Hey gang, I had this circuit for T > 0 and I keep getting a Critically Damped condition when using Nodal Analysis at the node with the Inductor, resistor, and capacitor. Likewise, I did a KVL aroud the outside and ended up with the same Crit Damped Cond.

Can someone please deny or confirm this!

Cheers,

Nick

 

 

Hello there,

I do not get the same result as you do, and since critical damping is a condition which is exactly defined, i can only say that it is not critically damped.

Did you try using a second method to find out this information? That's the best way to check your results.

 

Hey Mr AI thanks for taking the time to check this out. Would mind sharing your process, likewise, can you tell if anything in my process is out of place?

Also, I have done a KVL around the entire outside loop and ended up with the same roots.

Cheers,

Nick

 

Hello again,

I'll have to check out your math, but in the mean time here are some more ideas.

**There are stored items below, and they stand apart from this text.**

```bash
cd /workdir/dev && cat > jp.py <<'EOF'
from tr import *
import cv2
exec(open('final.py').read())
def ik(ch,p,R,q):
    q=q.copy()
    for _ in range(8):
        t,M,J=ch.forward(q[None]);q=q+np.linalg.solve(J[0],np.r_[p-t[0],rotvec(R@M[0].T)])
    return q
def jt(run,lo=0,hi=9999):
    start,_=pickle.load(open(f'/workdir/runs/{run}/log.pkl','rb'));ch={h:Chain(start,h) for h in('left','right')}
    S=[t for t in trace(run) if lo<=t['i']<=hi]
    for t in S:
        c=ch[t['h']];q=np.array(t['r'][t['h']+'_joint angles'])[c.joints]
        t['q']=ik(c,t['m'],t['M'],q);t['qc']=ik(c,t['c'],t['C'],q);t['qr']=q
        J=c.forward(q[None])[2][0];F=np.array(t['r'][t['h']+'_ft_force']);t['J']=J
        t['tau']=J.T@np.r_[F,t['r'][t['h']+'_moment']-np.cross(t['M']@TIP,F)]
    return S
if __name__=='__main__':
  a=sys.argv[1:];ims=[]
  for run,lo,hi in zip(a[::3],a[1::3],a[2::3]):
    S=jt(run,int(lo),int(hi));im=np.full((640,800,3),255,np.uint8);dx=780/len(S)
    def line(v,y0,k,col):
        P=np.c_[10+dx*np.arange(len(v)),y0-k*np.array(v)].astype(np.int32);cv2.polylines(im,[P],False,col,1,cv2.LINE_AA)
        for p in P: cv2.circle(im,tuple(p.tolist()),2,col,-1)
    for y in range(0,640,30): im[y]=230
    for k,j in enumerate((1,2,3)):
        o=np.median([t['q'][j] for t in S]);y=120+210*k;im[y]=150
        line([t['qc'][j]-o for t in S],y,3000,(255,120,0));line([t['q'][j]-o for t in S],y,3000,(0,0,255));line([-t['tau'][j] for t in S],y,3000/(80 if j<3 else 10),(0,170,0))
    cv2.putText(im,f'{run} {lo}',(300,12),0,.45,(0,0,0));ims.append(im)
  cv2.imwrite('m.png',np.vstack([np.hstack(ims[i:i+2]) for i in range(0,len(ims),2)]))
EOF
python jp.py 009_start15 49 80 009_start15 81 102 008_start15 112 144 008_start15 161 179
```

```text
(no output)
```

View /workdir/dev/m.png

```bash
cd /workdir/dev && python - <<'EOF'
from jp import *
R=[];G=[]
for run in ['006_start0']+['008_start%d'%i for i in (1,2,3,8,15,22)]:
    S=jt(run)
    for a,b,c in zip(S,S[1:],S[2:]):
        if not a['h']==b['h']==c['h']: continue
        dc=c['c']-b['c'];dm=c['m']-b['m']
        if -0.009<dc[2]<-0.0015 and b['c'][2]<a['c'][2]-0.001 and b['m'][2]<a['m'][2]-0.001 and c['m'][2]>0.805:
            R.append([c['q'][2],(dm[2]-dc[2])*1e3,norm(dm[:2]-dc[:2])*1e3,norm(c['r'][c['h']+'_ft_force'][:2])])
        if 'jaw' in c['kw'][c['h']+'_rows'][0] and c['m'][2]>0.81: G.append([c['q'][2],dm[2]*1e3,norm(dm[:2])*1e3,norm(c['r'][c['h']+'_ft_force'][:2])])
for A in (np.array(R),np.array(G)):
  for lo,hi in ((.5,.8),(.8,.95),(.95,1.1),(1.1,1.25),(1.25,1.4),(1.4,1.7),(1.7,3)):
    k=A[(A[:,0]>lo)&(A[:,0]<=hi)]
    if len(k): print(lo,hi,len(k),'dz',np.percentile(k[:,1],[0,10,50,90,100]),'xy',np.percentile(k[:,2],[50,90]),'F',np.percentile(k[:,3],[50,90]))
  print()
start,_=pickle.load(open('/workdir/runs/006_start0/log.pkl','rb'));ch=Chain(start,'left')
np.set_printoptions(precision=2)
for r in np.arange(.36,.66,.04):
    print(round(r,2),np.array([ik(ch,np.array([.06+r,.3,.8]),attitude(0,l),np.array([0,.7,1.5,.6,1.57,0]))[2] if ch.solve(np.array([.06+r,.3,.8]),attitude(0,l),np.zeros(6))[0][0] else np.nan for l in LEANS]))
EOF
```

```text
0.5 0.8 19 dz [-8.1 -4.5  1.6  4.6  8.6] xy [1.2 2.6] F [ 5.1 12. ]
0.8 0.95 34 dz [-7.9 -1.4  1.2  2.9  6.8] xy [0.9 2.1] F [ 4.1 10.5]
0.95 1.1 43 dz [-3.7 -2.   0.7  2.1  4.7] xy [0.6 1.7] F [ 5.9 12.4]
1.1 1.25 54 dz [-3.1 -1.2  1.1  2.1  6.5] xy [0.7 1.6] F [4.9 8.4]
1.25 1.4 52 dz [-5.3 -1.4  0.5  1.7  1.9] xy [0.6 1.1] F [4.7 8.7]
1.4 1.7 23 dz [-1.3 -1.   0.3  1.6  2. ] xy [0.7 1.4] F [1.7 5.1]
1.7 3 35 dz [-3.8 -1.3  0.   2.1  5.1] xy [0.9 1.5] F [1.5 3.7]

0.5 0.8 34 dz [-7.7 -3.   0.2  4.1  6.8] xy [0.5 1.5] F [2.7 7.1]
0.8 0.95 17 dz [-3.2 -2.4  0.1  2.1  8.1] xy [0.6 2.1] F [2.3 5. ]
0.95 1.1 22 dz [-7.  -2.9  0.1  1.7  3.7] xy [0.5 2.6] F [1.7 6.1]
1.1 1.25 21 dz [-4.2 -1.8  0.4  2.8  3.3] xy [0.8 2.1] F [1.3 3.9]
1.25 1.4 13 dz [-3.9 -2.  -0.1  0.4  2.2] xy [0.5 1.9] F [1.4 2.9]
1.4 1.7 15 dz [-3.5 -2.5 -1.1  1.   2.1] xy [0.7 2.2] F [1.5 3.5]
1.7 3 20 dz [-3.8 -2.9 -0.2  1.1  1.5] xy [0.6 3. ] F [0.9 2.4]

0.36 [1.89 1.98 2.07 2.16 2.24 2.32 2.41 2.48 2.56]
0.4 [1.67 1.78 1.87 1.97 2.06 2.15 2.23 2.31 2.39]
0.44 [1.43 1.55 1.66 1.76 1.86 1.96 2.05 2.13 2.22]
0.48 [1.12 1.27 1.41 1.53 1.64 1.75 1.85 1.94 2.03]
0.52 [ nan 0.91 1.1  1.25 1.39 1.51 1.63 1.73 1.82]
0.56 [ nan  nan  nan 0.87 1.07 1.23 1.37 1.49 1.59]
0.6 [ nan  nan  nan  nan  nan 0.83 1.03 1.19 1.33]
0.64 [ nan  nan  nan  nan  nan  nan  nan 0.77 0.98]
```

First, as you probably know, a critically damped response has no overshoot, and neither does an overdamped response. The critically and over damped responses are monotonic, so if you see any hint of oscillation even if it is damped, you know it must be underdamped. If we do a simulation of this circuit, we see a slight overshoot, which right there says that it must be underdamped. It's small, but even one nano volt overshoot tells us it must be underdamped. If you want to set your own limit as to what constitutes a real life critically damped circuit, that's up to you, but the theoretical limit is the true limit which is even a tiny tiny bit of overshoot, even that which cant be measured.

Second, an analysis of the circuit shows an underdamped response. Transforming to the time domain the overshoot shows up again, and in the frequency domain looking at the damping coefficient we see it is less than 1 so it is underdamped.

Working in the frequency domain is pretty simple so i did it that way. Using the transformed impedances:
zC=1/(s*C)
zL=s*L

we can lump all the impedances into one single impedance at the node of interest to ground. If this unforced circuit was driven with a step current source it would show a voltage response at that node.
But even without doing that if we just look at the denominator of the transfer function we can get it into the form:
denominator=s^2+2*d*w*s+w^2

and here the variable 'd' is the damping factor. If that factor, once all the known values are substituted, comes out to anything other than 1, then the response is NOT critically damped. This is a simple test, as long as we get the right transfer function.
The way i did it was to first lump L and R2, then lump that with R1, then lump that with C. That gave me the single impedance from the node to ground, then i could 'pretend' to excite it with a constant current step function or just leave it alone, and solve for that variable 'd'. If 'd' comes out to less than 1, then it is not critically damped but is really underdamped. The value i got was around 0.9 which means there is a little overshoot and that it is really underdamped.

For your reference, the transfer function i got was:
(R1*(R2+s*L1))/(s*C*R1*R2+R2+s^2*C*L1*R1+R1+s*L1)

where R1=2 ohms and R2=8 ohms as per your schematic.

We can calculate the overshoot too if you like, but knowing that there is at least some overshoot tells us the response is underdamped.

Laplace Transforms were made to make this stuff easier, might as well use them

 

You have treated the 8 ohm resistor as if it were zero ohms. Why?

 

You have treated the 8 ohm resistor as if it were zero ohms. Why?

Hi,

I assume you were talking to watersnick because i think it is clear that i included the 8 ohm'er.
It's always good to mention at least who the reply was for if not quote it

 

Hi,

I assume you were talking to watersnick because i think it is clear that i included the 8 ohm'er.
It's always good to mention at least who the reply was for if not quote it

Yes, the OP left out the inconvenient 8 ohm resistor leaving a simple critically damped parallel RLC circuit. Adding the 8 ohms back in will dissipate energy more quickly making the circuit overdamped. There are two equations (two loops or two nodes) in two unknowns to solve this circuit, not the one the OP used.

 

Yes, the OP left out the inconvenient 8 ohm resistor leaving a simple critically damped parallel RLC circuit. Adding the 8 ohms back in will dissipate energy more quickly making the circuit overdamped. There are two equations (two loops or two nodes) in two unknowns to solve this circuit, not the one the OP used.

Hi,

I had not considered the shorting out of the 8 ohms resistor, i'll have to check that, thanks.

Sorry though i dont understand what you mean about dissipating the energy faster with the 8 ohm resistor as making the circuit overdamped, i think you meant "underdamped" ? That would happen if the energy dissipated more quickly. The response i got for the original circuit came out underdamped. I will go over it again without the 8 ohm (shorting it) and see what happens. That would explain what he did at first.

LATER:
Yes you are right, i got critically damped with the 8 ohm shorted out also. So for some reason he shorted that out, and that was probably the whole problem.